Various health indicators to measure “true” health Mortality or survival

Mortality is considered to be a measure of health which is not based on a personal assessment of health (Anderson & Burkhauser, 1985). In concrete terms, it is obtained by death counts and related rates, and is sometimes defined by age, sex or sub-groups of population. Survival in elderly cohorts has been found to be a very good health mea-sure. In the absence of such cohorts, in some longitudinal household surveys the death of respondents can be identified in national death registrations using first and last name, month/day/year of birth, sex, race or social security numbers and this is how a mortality measure is obtained for the sample (Franks et al., 2003). There are, however, no such longitudinal surveys in France.
Mortality has been widely used as a measure of health (Grossman, 1972; Parsons, 1980) because it is a measure available for all respondents and it is also independent of a respondent’s reporting biases. However, there is a debate on the validity of mortality as an appropriate health measure (Haveman & Wolfe, 1984). In fact, mortality is not a perfect measure of health as some deaths occur suddenly and independently of health status. Moreover, some health problems affecting ability can induce a particularly bad health status, but the individual life prognosis is not reduced.
Clinically observed morbidity According to Murray and Chen (1992), morbidity can be observed through four types of indicators: the first category refers to physical and vital signs, directly related to the presence of a particular disease; the second to physiological indicators (such as labora-tory exams and radiography); the third to functional tests (for instance, ability to carry out daily activities), and the fourth to clinical diagnosis. All four categories require a professional’s diagnosis or examination which is why few surveys contain them.
In a shorter health care professional’s assessment, Bartel and Taubman (1979) describe an ideal health indicator constructed from the presence or absence of a doctor’s diagnosis of particular diseases.
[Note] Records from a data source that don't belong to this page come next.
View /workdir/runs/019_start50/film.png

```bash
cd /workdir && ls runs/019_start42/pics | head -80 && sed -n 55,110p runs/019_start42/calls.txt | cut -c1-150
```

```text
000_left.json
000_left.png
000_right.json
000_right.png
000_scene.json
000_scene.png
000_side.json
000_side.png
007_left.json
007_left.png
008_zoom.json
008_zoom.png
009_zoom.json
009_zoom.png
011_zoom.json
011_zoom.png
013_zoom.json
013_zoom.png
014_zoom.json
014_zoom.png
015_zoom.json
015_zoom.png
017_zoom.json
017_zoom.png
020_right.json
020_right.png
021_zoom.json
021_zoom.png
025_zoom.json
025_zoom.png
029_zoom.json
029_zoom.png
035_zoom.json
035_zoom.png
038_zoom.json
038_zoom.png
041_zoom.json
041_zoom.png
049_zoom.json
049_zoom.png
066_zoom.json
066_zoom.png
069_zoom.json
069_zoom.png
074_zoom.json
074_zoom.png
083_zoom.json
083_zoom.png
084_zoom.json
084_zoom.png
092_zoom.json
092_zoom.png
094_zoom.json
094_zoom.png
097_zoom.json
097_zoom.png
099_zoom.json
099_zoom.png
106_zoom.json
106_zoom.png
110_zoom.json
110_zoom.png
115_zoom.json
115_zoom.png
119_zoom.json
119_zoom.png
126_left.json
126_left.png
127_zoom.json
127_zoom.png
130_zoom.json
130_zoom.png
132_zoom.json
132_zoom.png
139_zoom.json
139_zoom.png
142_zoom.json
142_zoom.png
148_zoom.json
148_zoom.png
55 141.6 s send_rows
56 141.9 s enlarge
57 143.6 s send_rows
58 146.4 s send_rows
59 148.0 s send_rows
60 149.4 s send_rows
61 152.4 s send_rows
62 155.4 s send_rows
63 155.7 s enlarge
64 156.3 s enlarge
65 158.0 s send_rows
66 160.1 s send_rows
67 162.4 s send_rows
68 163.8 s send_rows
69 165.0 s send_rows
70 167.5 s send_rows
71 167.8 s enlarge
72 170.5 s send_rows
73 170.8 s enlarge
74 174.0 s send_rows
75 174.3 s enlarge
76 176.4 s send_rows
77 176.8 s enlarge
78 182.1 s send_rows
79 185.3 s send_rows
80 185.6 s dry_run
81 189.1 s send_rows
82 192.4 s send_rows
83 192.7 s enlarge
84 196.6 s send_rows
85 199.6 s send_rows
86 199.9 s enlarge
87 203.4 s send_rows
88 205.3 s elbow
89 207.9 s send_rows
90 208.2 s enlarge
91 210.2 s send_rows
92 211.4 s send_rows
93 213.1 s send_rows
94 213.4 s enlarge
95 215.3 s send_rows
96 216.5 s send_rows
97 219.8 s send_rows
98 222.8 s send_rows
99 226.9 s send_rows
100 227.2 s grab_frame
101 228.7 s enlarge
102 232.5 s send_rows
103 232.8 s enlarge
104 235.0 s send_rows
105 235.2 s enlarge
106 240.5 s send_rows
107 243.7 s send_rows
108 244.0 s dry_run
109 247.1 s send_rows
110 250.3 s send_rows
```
Nevertheless, authors underline some issues in their definition of this “ideal” health measure. Firstly, severity, cures and remissions of the disease are not considered. Secondly, a person can be ill without being so diagnosed. Then, the diagnosis requires a health care utilisation. Finally, a diagnosis can subsequently be proved wrong.
Baker et al. (2004) also consider self-reports of chronic diseases as a good proxy of “true” health and rely on medical records of the incidence of thirteen ailments1 to construct a “true” health status. Therefore, they investigate the validity of self-reported ailments and self-reported global health by comparing with medical records. However, although it is possible to do so with their data, generally few surveys look at physiological or physical performances. There are several reasons for this: insufficient survey time, cost of obtaining information as it involves a health professional, logistical difficulties of interviewing in houses and difficulties of doing it again for subsequent groups. In any case, when these health indicators of medical reports are available they mainly concern developed countries.
In literature, due to a lack of an aggregate health measure or clinically-assessed health measures, self-reported morbidity variables are used in analyses. They are individual reports concerning functional characteristics, health-related behaviour and health-related characteristics. For instance, Groot (2000) considers as “true” health status responses to a question on health problems and disabilities in reference to a list2.
In labour market participation, reported functional limitations have been used as proxy for “true” health (Bound, 1990; Disney et al., 2004). They can be instrumental activities of daily living and disabilities in activities of daily living (respectively IADL and ADL).
As far as we know, few studies consider health-related behaviours and characteristics as a unique health indicator. There is, however, a study on Bangladesh (Kuhn et al., 2004), which proposes to use body mass index as a proxy of “true” health. The BMI is considered as an indication of poor nutritional health status (BM I < 16), and is strongly associated with increased mortality for women. However, it is not associated with any other health measures such as self-reported health, activities of daily living, physical disability or self-reported chronic morbidity.

Health care utilisation

As visits to the doctor and hospital data are factual and countable, they have been used as proxies for “true” health status. The impetus for using these indicators is that they would be less influenced by an individual’s perception. Indeed, considering the Ontario Health Insurance Plan (OHIP) records, Baker et al. (2004) rely on health status measure by numbers of care contacts and associated diagnosis.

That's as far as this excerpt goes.